Капитан читал письмо матери в тени мангового дерева. Это было пространное послание, написанное мелким, витиеватым почерком, которому ее учили еще в начале века монахини Санта-Росы. Мать рассказывала сыну о том, как живут и что делают многочисленные родственники: его старые дядья, сильные и кряжистые, словно дубы; двоюродные братья, ревностные католики, без конца приумножающие свои семейства, дабы побольше отпрысков их рода осталось на земле; кузина Имельда, красавица, все еще мечтающая выйти за него замуж. В конце мать писала немного о себе: «Я перебралась в Каракас, чтобы хоть немножко быть поближе к тебе, А то когда я там, на горах, а ты — на берегу этой, реки, мне кажется, что мы с тобою в разных мирах».

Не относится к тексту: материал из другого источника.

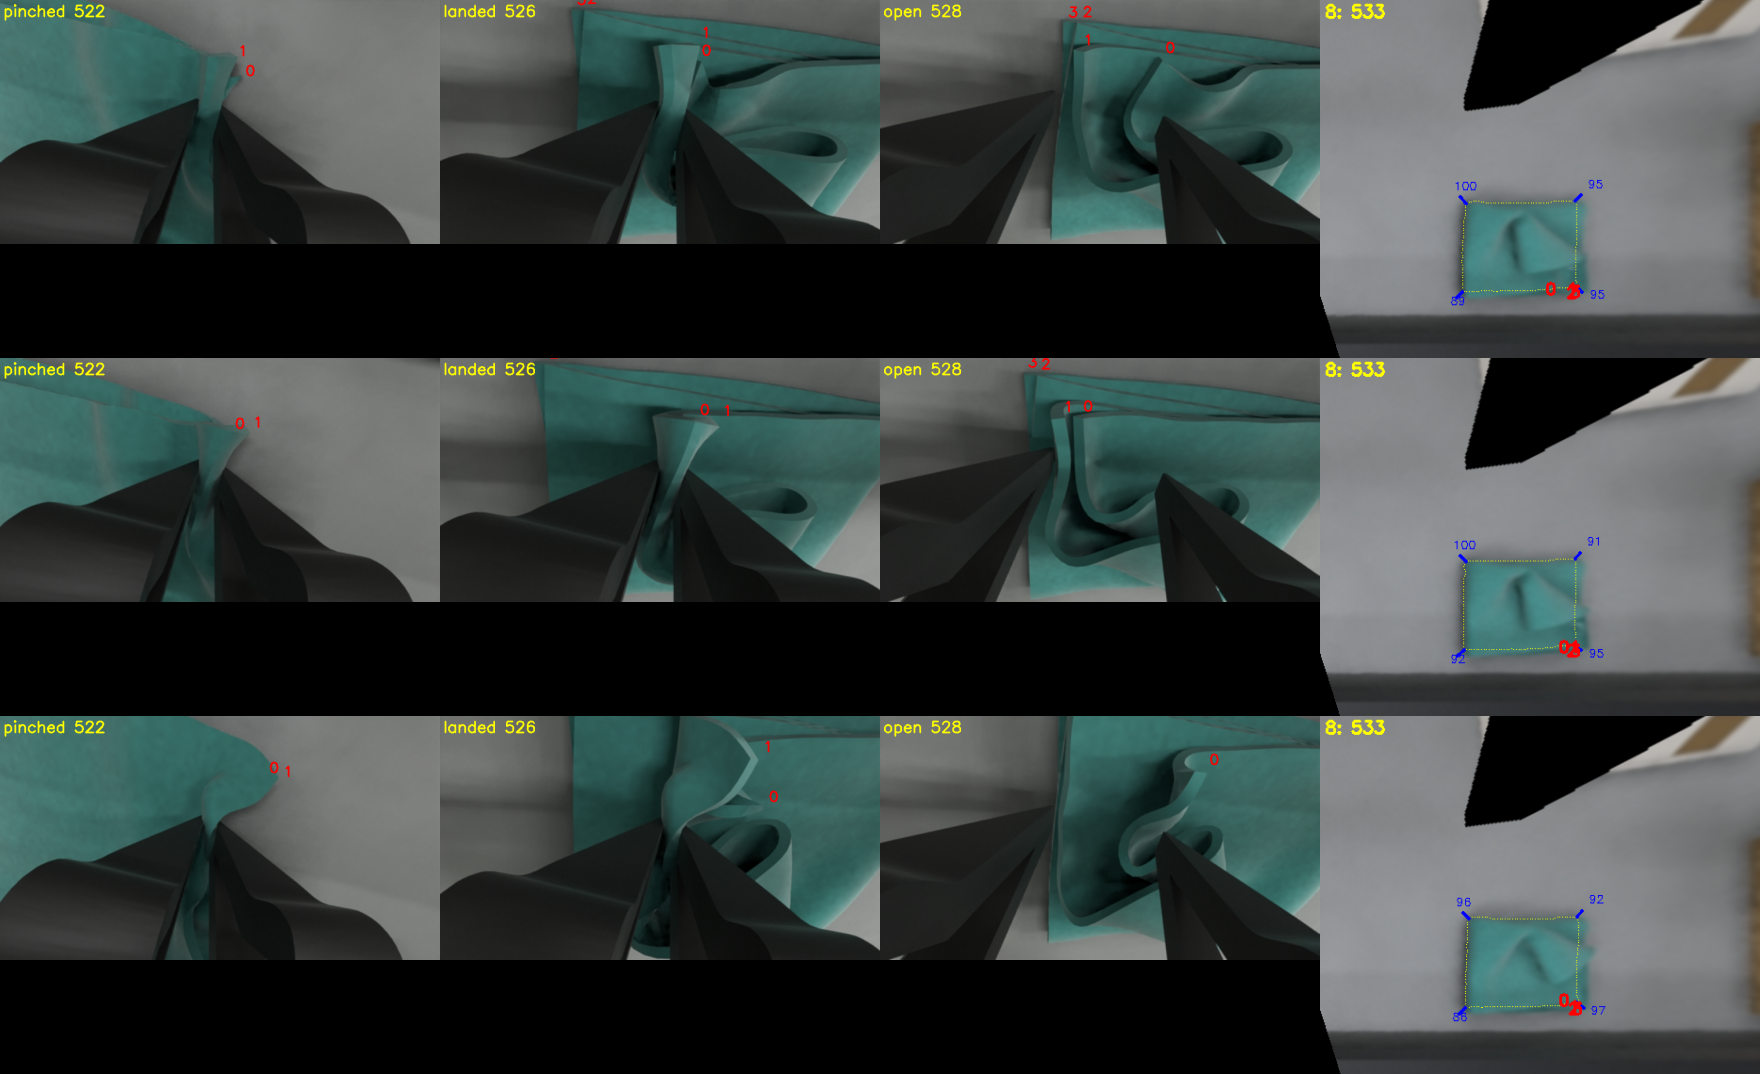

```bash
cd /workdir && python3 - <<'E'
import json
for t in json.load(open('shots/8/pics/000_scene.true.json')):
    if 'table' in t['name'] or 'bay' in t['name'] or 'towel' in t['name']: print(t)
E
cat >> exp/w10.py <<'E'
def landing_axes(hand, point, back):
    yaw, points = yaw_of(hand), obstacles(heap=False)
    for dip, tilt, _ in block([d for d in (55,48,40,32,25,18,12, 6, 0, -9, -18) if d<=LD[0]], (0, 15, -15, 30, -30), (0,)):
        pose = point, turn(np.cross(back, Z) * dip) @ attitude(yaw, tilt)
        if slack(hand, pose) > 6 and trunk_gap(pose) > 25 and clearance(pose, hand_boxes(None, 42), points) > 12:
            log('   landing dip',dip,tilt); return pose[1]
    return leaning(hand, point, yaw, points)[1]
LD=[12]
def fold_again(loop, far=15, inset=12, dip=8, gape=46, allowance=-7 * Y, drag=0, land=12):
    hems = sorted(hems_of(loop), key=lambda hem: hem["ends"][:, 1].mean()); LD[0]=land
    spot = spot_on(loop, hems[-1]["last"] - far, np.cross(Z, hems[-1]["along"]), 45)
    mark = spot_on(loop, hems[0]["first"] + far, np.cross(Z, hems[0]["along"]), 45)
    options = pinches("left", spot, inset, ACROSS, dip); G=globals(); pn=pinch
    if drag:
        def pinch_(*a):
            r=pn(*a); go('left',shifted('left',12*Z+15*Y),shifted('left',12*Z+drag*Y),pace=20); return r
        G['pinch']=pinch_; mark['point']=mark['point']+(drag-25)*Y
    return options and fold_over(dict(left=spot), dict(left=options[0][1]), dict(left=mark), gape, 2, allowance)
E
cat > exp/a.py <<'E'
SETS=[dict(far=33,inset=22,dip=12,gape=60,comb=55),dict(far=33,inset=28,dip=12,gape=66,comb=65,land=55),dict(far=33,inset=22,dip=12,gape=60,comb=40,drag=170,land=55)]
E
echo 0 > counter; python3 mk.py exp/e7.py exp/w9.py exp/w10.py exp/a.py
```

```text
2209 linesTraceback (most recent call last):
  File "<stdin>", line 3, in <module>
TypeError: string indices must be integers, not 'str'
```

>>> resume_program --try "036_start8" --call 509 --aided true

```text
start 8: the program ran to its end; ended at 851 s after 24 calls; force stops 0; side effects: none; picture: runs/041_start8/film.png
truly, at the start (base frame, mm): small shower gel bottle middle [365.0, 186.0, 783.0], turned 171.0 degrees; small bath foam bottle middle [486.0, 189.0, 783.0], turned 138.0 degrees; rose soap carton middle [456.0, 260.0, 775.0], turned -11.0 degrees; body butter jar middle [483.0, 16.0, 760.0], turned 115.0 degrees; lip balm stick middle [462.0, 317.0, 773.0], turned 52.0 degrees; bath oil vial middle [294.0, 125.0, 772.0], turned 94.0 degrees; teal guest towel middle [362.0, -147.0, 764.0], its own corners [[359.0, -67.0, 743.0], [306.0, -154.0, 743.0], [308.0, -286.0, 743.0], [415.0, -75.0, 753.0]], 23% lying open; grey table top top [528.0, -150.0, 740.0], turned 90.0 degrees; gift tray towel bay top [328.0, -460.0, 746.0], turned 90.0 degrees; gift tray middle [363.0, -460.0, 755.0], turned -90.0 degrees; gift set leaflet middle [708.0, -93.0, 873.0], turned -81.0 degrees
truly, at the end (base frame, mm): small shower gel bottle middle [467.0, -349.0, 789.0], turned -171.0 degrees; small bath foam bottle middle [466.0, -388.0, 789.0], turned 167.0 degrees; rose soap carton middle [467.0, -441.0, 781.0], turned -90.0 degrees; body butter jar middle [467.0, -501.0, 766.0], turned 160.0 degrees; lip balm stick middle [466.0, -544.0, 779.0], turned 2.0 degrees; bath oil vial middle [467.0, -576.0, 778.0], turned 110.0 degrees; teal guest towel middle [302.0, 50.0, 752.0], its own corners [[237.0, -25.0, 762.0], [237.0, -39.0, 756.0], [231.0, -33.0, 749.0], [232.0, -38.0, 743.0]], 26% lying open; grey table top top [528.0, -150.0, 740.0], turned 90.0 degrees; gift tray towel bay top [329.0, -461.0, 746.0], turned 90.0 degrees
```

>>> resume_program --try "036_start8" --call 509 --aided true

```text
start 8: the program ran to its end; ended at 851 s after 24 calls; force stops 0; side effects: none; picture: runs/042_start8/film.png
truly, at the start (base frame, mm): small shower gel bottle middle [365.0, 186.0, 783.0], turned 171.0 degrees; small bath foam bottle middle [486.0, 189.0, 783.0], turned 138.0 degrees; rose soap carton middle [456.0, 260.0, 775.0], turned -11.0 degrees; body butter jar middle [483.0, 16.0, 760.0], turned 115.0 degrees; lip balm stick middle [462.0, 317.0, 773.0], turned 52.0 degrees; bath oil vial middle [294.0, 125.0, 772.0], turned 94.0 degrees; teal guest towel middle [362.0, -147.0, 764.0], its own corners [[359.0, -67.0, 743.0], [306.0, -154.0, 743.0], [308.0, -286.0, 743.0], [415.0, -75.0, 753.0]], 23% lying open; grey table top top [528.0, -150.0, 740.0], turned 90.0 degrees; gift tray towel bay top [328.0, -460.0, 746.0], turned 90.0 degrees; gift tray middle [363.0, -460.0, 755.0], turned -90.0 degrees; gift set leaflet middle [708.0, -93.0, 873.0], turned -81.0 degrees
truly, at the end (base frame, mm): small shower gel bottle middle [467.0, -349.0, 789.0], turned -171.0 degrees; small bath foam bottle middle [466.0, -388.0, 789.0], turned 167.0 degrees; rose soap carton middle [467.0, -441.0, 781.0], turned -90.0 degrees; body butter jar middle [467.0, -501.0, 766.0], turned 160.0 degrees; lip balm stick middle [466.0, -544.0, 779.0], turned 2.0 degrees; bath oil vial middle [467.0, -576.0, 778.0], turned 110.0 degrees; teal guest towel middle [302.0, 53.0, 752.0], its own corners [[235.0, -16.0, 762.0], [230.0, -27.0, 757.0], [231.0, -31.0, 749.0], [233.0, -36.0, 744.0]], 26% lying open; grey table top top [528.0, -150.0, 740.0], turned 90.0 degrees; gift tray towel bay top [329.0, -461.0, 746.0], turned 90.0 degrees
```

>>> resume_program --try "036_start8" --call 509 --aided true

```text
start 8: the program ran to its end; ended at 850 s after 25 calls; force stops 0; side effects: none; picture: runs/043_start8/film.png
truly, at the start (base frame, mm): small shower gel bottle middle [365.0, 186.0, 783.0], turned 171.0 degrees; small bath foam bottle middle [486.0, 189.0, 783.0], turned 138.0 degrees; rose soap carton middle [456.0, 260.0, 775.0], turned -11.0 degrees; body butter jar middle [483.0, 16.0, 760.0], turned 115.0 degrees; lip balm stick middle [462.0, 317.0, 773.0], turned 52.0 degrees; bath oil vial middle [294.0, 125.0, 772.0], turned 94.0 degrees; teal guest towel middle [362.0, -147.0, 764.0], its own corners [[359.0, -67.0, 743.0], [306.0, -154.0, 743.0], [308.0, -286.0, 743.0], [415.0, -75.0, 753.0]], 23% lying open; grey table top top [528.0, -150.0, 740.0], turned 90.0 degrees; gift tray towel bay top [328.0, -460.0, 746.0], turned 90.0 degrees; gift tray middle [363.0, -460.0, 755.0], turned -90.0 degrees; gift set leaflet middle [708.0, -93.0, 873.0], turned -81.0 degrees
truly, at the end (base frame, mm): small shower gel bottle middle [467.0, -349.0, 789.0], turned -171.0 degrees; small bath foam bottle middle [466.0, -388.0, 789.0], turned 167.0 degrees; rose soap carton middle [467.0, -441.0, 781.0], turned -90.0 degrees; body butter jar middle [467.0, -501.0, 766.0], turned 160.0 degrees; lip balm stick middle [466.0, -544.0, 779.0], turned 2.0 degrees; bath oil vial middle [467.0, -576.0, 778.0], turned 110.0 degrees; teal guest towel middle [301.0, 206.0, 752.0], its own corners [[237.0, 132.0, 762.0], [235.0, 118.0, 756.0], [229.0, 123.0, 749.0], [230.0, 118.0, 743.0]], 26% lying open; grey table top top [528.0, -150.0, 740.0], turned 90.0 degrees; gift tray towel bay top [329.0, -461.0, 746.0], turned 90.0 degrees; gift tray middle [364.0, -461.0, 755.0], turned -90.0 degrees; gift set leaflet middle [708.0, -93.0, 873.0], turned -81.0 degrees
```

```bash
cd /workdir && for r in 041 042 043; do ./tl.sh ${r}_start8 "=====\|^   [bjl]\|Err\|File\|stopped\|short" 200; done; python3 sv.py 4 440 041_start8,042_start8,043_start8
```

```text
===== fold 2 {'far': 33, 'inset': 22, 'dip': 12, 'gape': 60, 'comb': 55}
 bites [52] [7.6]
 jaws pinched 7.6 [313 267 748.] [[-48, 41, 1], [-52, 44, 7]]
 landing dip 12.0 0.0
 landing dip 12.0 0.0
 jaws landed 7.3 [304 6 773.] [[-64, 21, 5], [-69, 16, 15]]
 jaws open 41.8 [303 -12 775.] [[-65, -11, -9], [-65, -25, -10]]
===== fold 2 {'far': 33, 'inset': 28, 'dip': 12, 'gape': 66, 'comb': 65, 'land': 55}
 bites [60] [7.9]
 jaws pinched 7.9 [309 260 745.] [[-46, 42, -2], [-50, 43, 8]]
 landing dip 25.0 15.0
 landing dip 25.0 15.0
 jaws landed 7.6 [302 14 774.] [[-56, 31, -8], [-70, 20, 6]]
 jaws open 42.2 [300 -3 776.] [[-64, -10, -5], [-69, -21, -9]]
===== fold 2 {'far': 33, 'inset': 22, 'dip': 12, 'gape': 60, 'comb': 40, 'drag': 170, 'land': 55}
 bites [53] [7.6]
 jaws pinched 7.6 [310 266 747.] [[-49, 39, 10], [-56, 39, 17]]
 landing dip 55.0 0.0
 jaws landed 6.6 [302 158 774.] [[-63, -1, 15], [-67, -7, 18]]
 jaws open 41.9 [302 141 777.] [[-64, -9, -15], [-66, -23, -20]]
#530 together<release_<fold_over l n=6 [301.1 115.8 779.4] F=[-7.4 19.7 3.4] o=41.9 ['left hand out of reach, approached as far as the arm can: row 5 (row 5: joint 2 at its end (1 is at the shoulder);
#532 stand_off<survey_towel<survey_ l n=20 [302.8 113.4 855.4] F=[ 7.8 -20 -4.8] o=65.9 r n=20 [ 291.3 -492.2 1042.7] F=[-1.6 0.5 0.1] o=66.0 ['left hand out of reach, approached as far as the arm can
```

Письмо, полученное Бухгалтером, — он пробежал его тут же, у решетки, где получил, — оказалось самым коротким. Писал отец, с которым они не виделись с тех пор, как сын, даже не простившись, уехал в столицу пытать счастья. Старик в своем щедром благородстве не только прощал сыну тайное бегство, но гордился им, его успехами на поприще политики, его мужеством в единоборстве с такими сильными и жестокими врагами и стойкостью в пытках. Из письма, и без того краткого, цензорские ножницы выхватили больше половины. Осталось лишь начало: «…все родные в добром здравии…» И еще несколько строк, до слез растрогавших сына-узника: «…ездил в Каракас, договорился с кладбищенским сторожем… плачу ему ежемесячно пятьдесят боливаров, чтобы присматривал за могилкой Мерседиты Рамирес, твоей жены… даже цветы меняет на могилке, хоть и не часто…» Какую такую критику, что за секретные сведения мог написать старик, если цензоры оставили от письма лишь четыре строчки? — терялся в догадках Бухгалтер.